Letters for May 10, 2018

Finance letter

Re “Campaign finance in a gilded age” (Left Foot Forward, April 26):

I appreciate your commentary about campaign finance. My solution, which unfortunately will never be implemented, is a constitutional amendment simply prohibiting any donations of money, property or services to a candidate for national office by anyone or any entity who CANNOT vote for the candidate. I suggest that such a constitutional amendment would return the power to voters and end the practices described in your article.

Donald Schreiber

Incline Village

Party line letter

Re “GOP decay revives party line votes” (Left Foot Forward, May 3):

Ms. Leslie, as much as I usually respect your opinion on most subjects, I feel that you have fallen a bit short on your actions for this election cycle. It's not just the Republican agenda that is a threat to our country. The established course of the Democratic Party is just as scary for our future. The philosophy of “Any Blue Will Do” can be just as devastating.

Granted, until we can get rid of the strict monopoly of the two-party system, that creates their own rules, we will be stuck with the one percent buying our government. Please, do everything in your power to vote progressive. And not just by name, but by previous actions.

Michael McArthur

Reno

Secret letter

Re “The secret history of Reno” (cover story, April 26):

While I applaud the thoughtfulness of “The Secret History of Reno” two groups were notably absent from the article—women and LGBTQ. Quite an oversight, and to be ignored is itself a form of discrimination. Dennis McBride has written a history of LGBTQ discrimination in Nevada, called Out of the Neon Closet. This is a definitive work on the subject of homophobia in Nevada and the culmination of years of gathering an archive of printed evidence of homophobia at the highest levels of society.

Thomas Mullin

Reno

Editor's note: We ran a cover story about Dennis McBride's book last year (“Hidden history,” Feb. 16, 2017) as well as another cover story that was an excerpt from his book (“Stripped rights,” July 13, 2017). However, one of the problems involved in reporting the history of that once-closeted group is a lack of archives and recorded history. For that reason and reasons of space, we cannot always be as thorough as we would like.

Aggressive letter

Due to present and/or future plans of present and/or future rogue nations and/or terrorists, it is not only the United States who needs reality-tested ever-evolving defenses against ever-evolving nuclear missile threats.

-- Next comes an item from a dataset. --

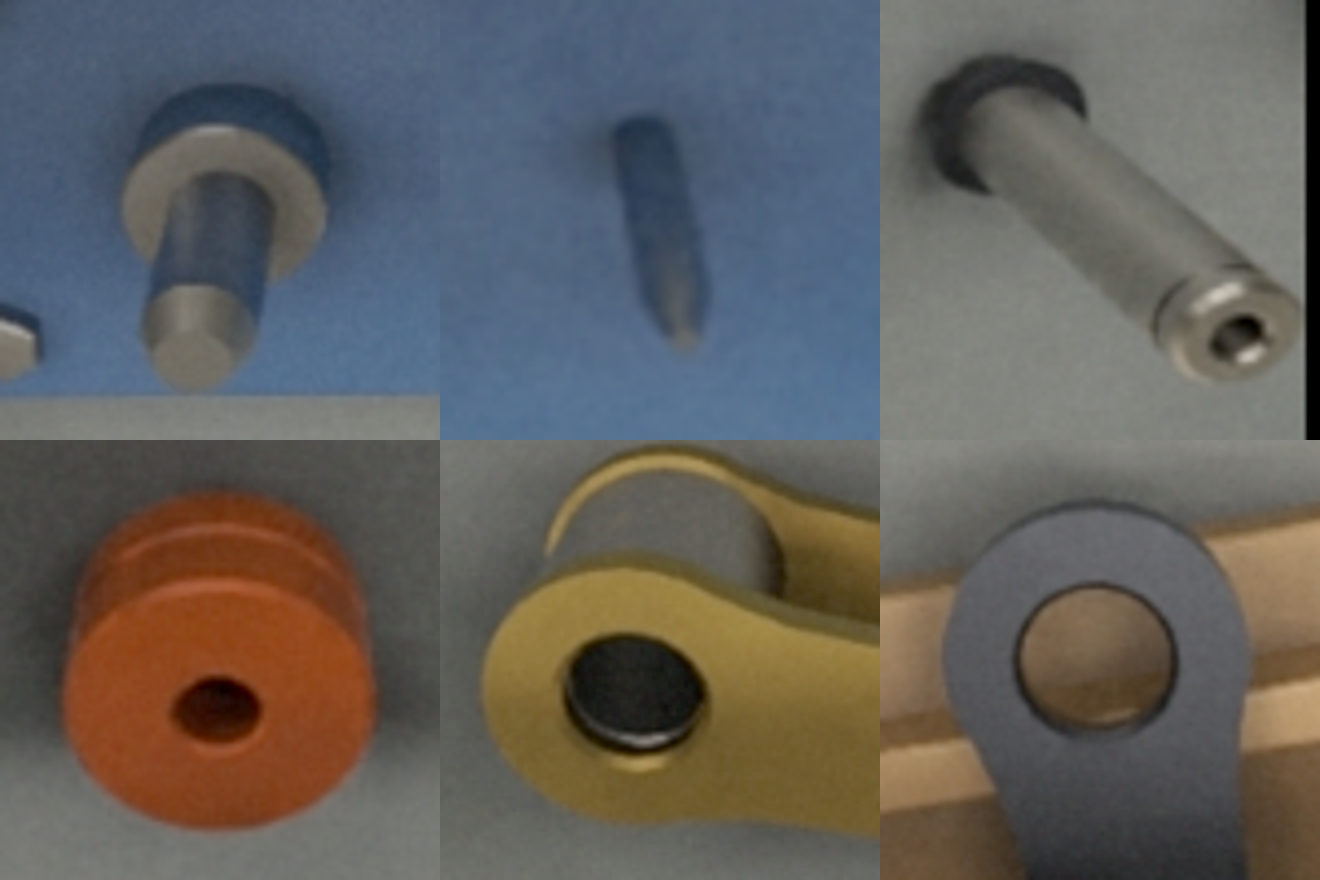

Any steps we are taking against germ or chemical attack, and—last but not least—EMP-hardening and GPS-backup technology, we also need to share these things with India and other non-rogue non-communist nations, in case present and/or future rogue nations and/or terrorists may have plans for world conquest.

Alex Sokolow

Santa Monica

Letter letter

Re “Perky little letter” (letters, April 26):

Well, editors, I, too, occasionally enjoy a good “compass” letter—you know, one that seems to point in every damn direction except the one the author was headed in. Or, were you just listening in and figured you had to demonstrate the proper utilization of a “RANT room”?

Ps. Whoa—hang on a second here. You had something left over from April 1 you just had to get into print, din'ja? Lettin' your ego write the rent check again, huh?